Dr Thomas Penzel, scientific director of the Interdisciplinary Sleep Medicine Centre at Charité University Hospital in Berlin, affirms that very few digital sleep aids have been scientifically tested. An exception, he says, is Somnio, a digital health app for the treatment of sleep-onset and sleep maintenance insomnia.

Created by a German developer and distributor of digital medical products, it’s available on prescription in Germany.

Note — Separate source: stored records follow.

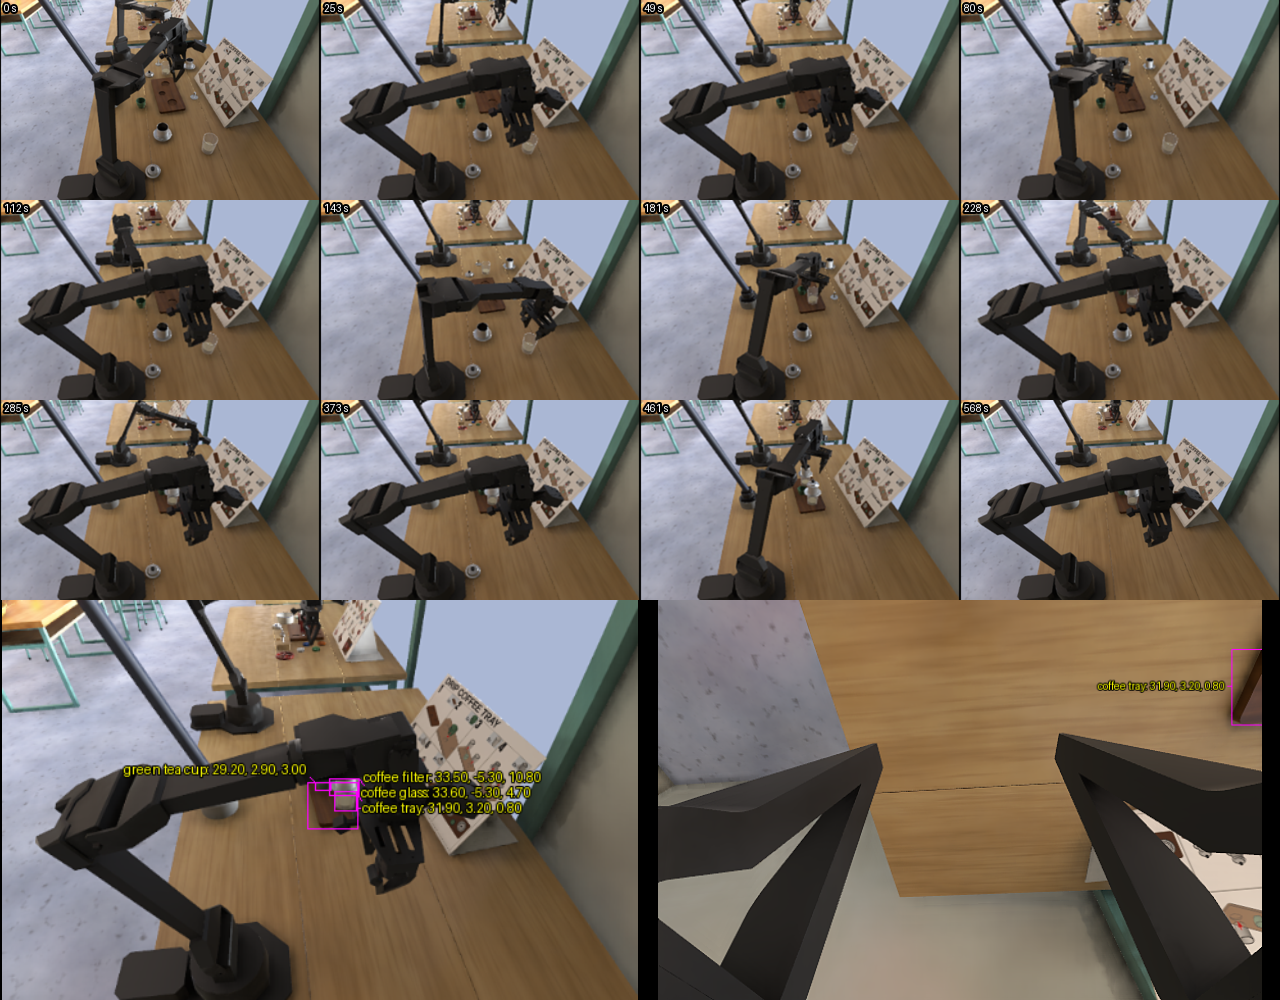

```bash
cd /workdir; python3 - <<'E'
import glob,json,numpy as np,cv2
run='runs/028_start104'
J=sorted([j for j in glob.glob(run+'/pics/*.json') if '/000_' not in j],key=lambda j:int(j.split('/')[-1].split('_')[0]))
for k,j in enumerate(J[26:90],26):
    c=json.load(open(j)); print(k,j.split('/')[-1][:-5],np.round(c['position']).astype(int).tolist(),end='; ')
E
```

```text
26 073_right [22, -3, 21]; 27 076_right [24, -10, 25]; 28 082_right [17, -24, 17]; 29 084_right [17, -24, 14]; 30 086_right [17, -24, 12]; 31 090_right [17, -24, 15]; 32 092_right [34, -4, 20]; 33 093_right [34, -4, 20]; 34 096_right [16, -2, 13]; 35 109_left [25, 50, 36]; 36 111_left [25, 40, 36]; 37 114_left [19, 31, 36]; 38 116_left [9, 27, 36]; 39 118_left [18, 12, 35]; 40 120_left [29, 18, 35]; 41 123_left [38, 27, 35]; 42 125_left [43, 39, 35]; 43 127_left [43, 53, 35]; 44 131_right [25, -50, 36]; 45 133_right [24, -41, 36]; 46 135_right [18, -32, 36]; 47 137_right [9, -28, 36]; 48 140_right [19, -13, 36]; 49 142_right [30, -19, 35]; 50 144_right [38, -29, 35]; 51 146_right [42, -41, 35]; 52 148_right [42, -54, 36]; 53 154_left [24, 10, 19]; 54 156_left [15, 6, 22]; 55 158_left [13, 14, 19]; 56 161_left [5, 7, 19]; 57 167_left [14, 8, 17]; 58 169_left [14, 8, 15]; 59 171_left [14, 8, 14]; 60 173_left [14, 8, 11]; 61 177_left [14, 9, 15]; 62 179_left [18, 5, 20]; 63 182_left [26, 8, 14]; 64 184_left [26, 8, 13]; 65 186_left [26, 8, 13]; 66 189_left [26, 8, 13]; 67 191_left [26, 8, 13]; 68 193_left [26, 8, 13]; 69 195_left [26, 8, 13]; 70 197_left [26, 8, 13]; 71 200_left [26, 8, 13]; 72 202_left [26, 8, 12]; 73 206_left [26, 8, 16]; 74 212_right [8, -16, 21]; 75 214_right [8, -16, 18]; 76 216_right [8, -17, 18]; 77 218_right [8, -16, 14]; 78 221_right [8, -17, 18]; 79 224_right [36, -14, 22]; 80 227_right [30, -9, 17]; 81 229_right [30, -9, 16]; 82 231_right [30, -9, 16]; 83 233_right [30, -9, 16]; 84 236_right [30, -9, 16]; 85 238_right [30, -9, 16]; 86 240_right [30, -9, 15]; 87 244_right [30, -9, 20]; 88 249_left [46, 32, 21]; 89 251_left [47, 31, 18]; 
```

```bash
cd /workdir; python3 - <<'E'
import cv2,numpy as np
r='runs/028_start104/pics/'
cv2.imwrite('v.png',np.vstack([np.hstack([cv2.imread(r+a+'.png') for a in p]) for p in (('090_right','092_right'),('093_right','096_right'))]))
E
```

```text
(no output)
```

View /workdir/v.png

A study has shown that it can help remedy insomnia.

According to Penzel, the app mainly provides sleep hygiene rules – for example, maintain a regular bedtime and rise time, and keep your bedroom and workspace separate – in combination with consultation.

“Sleep isn’t something you can simply switch on – it’s a behaviour,” he says. “You’ve got to try to reduce stress and relax before you go to bed.”

A study has shown that the Somnio sleep tracker can help remedy insomnia. Photo: Somnio

Digital sleep aids can though be useful when part of a relaxing bedtime ritual, Penzel says. For some people the ritual is reading, for others a glass of warm milk, subdued lighting or white noise.

“Whatever calms you down is positive,” he says. “So you can’t say that all these gadgets are rubbish. If they’re used to bolster a [bedtime] ritual, then yes, they can help.”

Sleep coach Jan Herzog takes a similar view: “These tools don’t enable someone with a genuine sleep disorder to fall asleep quicker and sleep more soundly,” he says, although he does allow that in individual cases they can help a person to relax.

“In order for us to sleep, our nervous system has to switch from stress-and-performance mode to relaxation-and-rest mode,” he explains.

Dealing with your worries and fears during the day can help relieve insomnia at night, sleep coach Jan Herzog says. Photo: Shutterstock

What truly helps to relieve insomnia, he says, is dealing with your worries and fears during the day so that they don’t keep you up at night.

“You should write down the three things currently causing you the most stress, and three ways to solve them. Then you won’t have to occupy your mind with them in the last 20 minutes of the day,” Herzog says.

In cases of severe sleep disorders, specialised cognitive behaviour therapy can help, Weess says.

“It’s always better when patients learn to be their own sleeping pill,” he says. “That means they learn how to enter a sleep-inducing state of relaxation and calm on their own, and not by taking a medication or using a technical aid.”